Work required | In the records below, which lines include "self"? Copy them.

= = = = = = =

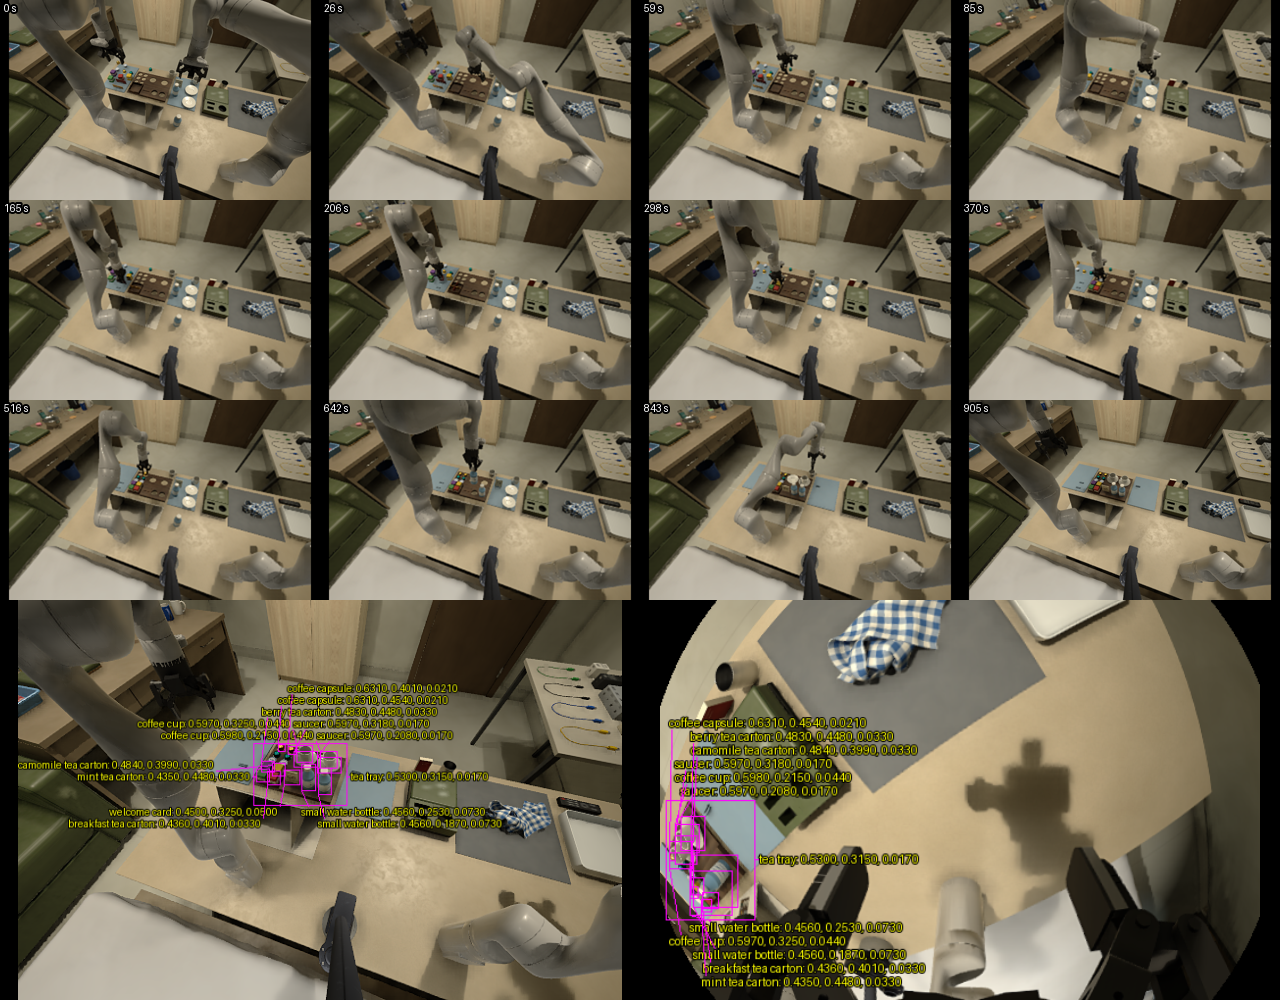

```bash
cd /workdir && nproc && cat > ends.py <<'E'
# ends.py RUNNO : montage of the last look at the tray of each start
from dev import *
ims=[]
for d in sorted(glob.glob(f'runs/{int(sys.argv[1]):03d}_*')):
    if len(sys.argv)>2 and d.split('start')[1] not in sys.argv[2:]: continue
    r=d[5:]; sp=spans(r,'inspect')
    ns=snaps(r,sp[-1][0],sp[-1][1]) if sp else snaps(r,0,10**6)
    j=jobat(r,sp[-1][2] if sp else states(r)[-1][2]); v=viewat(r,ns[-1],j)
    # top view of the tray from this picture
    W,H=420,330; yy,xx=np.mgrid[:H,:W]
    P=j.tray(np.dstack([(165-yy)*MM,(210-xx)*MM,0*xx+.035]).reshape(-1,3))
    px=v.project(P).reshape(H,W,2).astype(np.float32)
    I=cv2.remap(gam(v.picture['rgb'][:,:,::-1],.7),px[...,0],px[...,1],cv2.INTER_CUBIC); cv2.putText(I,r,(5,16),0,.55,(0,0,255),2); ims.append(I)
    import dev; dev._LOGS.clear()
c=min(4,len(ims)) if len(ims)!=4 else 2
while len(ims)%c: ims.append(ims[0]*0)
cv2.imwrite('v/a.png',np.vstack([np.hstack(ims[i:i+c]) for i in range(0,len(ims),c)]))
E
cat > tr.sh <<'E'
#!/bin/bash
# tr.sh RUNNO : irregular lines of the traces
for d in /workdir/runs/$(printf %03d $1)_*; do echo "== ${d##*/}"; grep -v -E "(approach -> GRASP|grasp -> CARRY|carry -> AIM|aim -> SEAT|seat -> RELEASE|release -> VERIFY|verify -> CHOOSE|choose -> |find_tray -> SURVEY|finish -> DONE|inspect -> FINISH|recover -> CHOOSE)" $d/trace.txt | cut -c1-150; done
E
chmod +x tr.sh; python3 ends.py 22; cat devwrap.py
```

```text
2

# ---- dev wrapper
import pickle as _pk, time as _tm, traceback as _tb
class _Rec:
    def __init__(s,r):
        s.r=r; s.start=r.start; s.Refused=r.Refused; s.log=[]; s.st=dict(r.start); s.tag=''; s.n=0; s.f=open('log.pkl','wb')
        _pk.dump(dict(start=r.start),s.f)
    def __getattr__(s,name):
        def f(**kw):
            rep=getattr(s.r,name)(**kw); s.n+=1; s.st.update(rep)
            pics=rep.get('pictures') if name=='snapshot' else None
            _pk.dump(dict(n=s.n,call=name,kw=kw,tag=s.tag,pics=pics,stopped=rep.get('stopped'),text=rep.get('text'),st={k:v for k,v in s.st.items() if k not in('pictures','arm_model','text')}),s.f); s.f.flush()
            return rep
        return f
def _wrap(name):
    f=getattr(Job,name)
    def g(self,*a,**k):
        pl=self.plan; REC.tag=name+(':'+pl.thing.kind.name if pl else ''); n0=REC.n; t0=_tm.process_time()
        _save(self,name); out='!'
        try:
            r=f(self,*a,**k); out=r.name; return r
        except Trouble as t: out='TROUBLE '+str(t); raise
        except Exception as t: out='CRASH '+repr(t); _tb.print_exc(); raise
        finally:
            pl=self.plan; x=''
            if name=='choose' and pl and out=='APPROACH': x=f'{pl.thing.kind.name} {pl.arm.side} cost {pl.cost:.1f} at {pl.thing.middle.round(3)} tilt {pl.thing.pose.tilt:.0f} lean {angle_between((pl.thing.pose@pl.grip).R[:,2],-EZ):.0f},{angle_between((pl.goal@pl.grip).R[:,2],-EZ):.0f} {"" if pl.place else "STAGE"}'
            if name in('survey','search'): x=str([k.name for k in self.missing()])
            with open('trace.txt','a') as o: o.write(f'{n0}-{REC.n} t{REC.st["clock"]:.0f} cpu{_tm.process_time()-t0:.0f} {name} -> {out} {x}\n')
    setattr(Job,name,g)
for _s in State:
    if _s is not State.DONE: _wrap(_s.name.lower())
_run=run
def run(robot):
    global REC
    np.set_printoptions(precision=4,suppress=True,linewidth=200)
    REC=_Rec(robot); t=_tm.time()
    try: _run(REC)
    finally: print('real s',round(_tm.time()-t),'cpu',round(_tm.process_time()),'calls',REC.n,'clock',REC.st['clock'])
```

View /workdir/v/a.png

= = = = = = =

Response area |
    def g(self,*a,**k):
        pl=self.plan; REC.tag=name+(':'+pl.thing.kind.name if pl else ''); n0=REC.n; t0=_tm.process_time()
        _save(self,name); out='!'
            r=f(self,*a,**k); out=r.name; return r
            pl=self.plan; x=''
            if name in('survey','search'): x=str([k.name for k in self.missing()])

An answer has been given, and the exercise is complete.